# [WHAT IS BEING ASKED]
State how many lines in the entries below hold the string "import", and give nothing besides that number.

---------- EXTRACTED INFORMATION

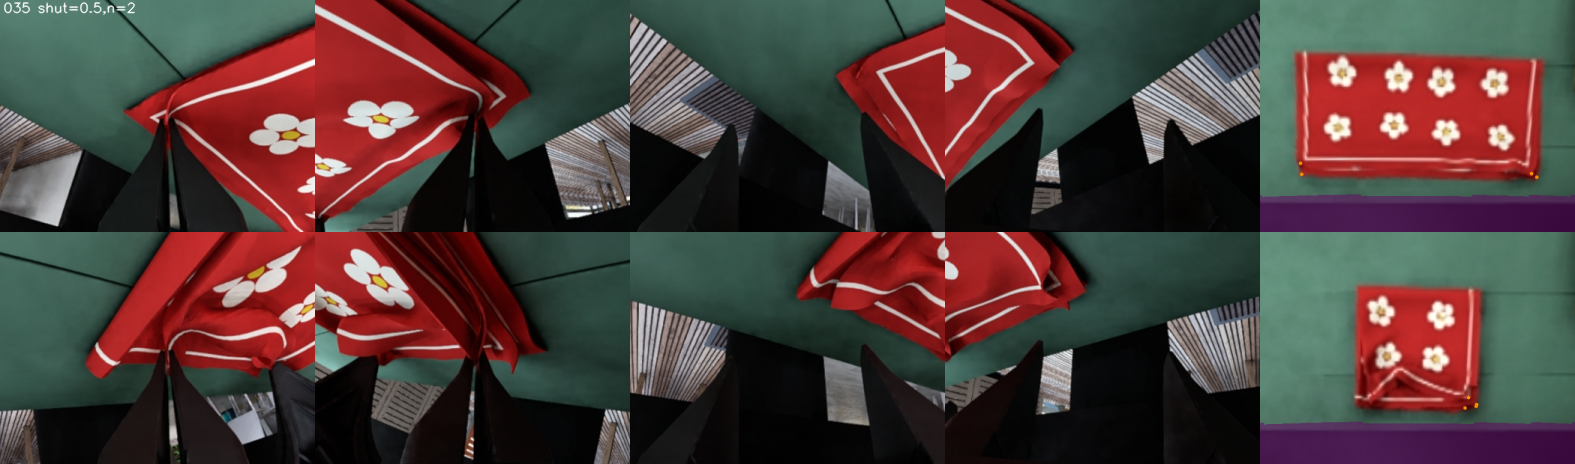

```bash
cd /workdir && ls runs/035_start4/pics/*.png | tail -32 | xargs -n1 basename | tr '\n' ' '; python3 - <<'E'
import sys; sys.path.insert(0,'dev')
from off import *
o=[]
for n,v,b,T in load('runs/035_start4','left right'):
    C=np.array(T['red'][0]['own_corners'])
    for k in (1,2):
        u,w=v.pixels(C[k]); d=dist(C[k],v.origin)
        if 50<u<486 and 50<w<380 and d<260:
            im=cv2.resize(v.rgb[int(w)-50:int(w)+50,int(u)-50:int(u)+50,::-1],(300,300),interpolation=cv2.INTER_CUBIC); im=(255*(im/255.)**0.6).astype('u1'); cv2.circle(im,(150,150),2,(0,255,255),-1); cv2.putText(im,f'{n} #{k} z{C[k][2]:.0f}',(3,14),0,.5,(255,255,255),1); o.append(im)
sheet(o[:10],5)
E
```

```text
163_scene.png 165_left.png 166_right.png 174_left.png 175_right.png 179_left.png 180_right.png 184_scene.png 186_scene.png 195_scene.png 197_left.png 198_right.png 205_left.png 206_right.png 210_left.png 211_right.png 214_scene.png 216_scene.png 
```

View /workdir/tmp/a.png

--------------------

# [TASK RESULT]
2